Riesiger Kinderhandel aufgeflogen

Säuglinge aus Marokko in Spanien verkauft. Insgesamt werden bis zu 261 Fälle befürchtet.

von Ein Baby im Krankenhaus © Bild: APA/EPA/Dunyuan/Symbolbild

Wie spanische Medien am Donnerstag berichten, konnten 14 der damals verkauften Kinder bereits identifiziert werden. Die Polizei forschte 19 Personen aus, darunter Ärzte, Nonnen, Hebammen und Eltern, die den Kinderhändlerring formierten. Zwölf weitere Verdächtige seien bereits verstorben. Bei den meisten Verdächtigen handelt es sich um Familien aus der Ortschaft Ontinyent in der Nähe der Mittelmeermetropole Valencia. Sie werden nun unter anderem der Gefangennahme, Dokumentenfälschung und Vortäuschung einer Elternschaft beschuldigt.

Ein Ehepaar aus Ontinyent soll in Zusammenarbeit mit einer marokkanischen Frau sowie verschiedenen Ärzten, Nonnen und Hebammen in der spanischen Nordafrika-Exklave Melilla das Netz geleitet haben. Sie boten verarmten marokkanischen Müttern und Familien Beträge von umgerechnet 30 Euro und das Versprechen an, dass ihre Kinder in Spanien ein besseres Leben erwarten würden. In Spanien suchten sie zahlungswillige Eltern. Die marokkanischen Säuglinge wurden danach über die spanische Nordafrika-Exklave Melilla mit falschen Dokumenten von ihren Adoptiveltern aufs Festland geschleust, die zwischen 1.200 und 6.000 Euro für die Babys zahlten.

Jahrelange Ermittlungen
Der Kinderschmuggel wurde durch die Untersuchungen der Anadir-Organisation bekannt, welche die Fälle bereits 2011 bei der Polizei anzeigte. Nach zweijährigen Untersuchungen und in Zusammenarbeit mit der marokkanischen Polizei, konnten die ersten Fälle nun gelöst werden. Die Ermittlungen gehen weiter. Anadir wurde während der Suche nach in Spanien „geraubten“ Kindern auf den Kinderschmuggel aus Marokko aufmerksam.

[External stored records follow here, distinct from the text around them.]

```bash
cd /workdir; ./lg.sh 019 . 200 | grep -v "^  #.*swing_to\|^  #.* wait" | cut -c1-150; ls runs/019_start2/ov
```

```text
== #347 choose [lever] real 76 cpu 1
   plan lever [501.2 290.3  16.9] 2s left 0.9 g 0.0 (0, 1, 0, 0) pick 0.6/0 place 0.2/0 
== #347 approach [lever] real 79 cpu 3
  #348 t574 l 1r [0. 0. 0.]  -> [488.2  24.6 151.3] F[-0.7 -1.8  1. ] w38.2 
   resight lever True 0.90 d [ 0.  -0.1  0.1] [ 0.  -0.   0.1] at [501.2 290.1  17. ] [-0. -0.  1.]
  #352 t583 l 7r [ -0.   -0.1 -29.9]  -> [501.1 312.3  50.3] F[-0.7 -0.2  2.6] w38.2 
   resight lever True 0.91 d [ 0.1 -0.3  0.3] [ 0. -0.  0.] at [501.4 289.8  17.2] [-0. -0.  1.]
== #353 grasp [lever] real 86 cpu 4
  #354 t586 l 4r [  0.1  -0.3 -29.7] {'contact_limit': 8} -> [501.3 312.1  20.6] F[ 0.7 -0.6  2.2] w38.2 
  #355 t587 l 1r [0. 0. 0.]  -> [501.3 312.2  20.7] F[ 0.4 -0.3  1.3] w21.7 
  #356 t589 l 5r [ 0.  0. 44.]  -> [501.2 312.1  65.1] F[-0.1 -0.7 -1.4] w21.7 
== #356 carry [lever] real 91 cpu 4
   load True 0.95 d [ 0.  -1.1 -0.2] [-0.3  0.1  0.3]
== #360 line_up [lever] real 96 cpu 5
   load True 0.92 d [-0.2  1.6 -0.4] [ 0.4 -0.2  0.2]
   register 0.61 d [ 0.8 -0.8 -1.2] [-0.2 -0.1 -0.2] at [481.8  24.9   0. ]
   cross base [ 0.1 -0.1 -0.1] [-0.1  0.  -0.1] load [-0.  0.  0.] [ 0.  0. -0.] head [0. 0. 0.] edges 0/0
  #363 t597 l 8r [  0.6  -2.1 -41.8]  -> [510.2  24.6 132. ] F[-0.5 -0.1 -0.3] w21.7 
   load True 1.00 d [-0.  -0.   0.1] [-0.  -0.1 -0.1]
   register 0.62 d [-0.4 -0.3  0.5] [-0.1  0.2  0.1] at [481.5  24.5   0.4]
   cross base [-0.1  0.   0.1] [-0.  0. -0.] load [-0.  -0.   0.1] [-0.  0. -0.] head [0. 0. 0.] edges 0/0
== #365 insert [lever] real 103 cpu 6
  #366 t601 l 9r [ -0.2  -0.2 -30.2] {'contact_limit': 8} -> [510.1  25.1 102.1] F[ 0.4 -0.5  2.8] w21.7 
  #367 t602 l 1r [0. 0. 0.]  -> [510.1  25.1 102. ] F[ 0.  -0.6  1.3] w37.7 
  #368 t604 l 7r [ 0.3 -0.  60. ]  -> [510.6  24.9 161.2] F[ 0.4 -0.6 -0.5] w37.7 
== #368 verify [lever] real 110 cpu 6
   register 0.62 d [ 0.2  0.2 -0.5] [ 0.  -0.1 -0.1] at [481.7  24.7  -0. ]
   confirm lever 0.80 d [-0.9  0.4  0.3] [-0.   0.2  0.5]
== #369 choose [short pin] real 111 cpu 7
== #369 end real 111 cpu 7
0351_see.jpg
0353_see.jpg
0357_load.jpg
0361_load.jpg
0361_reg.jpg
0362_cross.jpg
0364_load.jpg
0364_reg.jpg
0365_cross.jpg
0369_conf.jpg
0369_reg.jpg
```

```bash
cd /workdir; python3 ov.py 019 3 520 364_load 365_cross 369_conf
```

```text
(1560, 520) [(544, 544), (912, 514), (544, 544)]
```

Nachdem Antonio Barroso 2008 erfuhr, dass er seiner leiblichen Mutter im Krankenhaus geraubt und von seinen heutigen Eltern für Geld gekauft wurde, gründete er die Anadir-Opfervereinigung in Barcelona. Er machte seinen Fall in den Medien bekannt. Plötzlich meldeten sich immer mehr Personen, die an ihrer Herkunft zweifelten. Derzeit liegen Tausende von Anzeigen vor.

Lange "Tradition"
In Spanien selber wurden während der Franco-Diktatur und bis weit in die 90er Jahre anscheinend Hunderttausende Babys den Eltern direkt nach der Geburt weggenommen. Das Schema, das Ärzte, Hebammen und Nonnen benutzten, war immer gleich: Sie suchten sich arme oder allein stehende, junge Mütter und erklärten ihnen nach der Geburt, der Säugling sei gestorben. Skeptischen Müttern wurden eingefrorene Babyleichen gezeigt. Danach versprach man den Müttern, die Klinik würde sich um die Beisetzung kümmern. In Wirklichkeit wurden die Babys für viel Geld weiterverkauft. Bisher wurden nur einige Dutzend Fälle geklärt.

Eigentlich kannte man die systematischen Kindesentführungen nur aus der Zeit des Bürgerkriegs (1936–1939) und den schweren Nachkriegsjahren. Zehntausenden inhaftierten republikanischen Frauen wurden in jenen Jahren die Kinder, die im Gefängnis zur Welt kamen, weggenommen und an regimetreue, oft kinderlose Paare weitergereicht. „Der einst politisch motivierte Raub von Kindern wurde nach dem Ende des Franco-Regimes aber anscheinend zum lukrativen Geschäft für Ärzte, Hebammen, Pfarrer und Beamte", sagt Antonio Barroso gegenüber der APA. „Wir gehen davon aus, dass in Spanien rund 250.000 Babys auf diese Weise ihren wirklichen Eltern geraubt wurden“, so Barroso.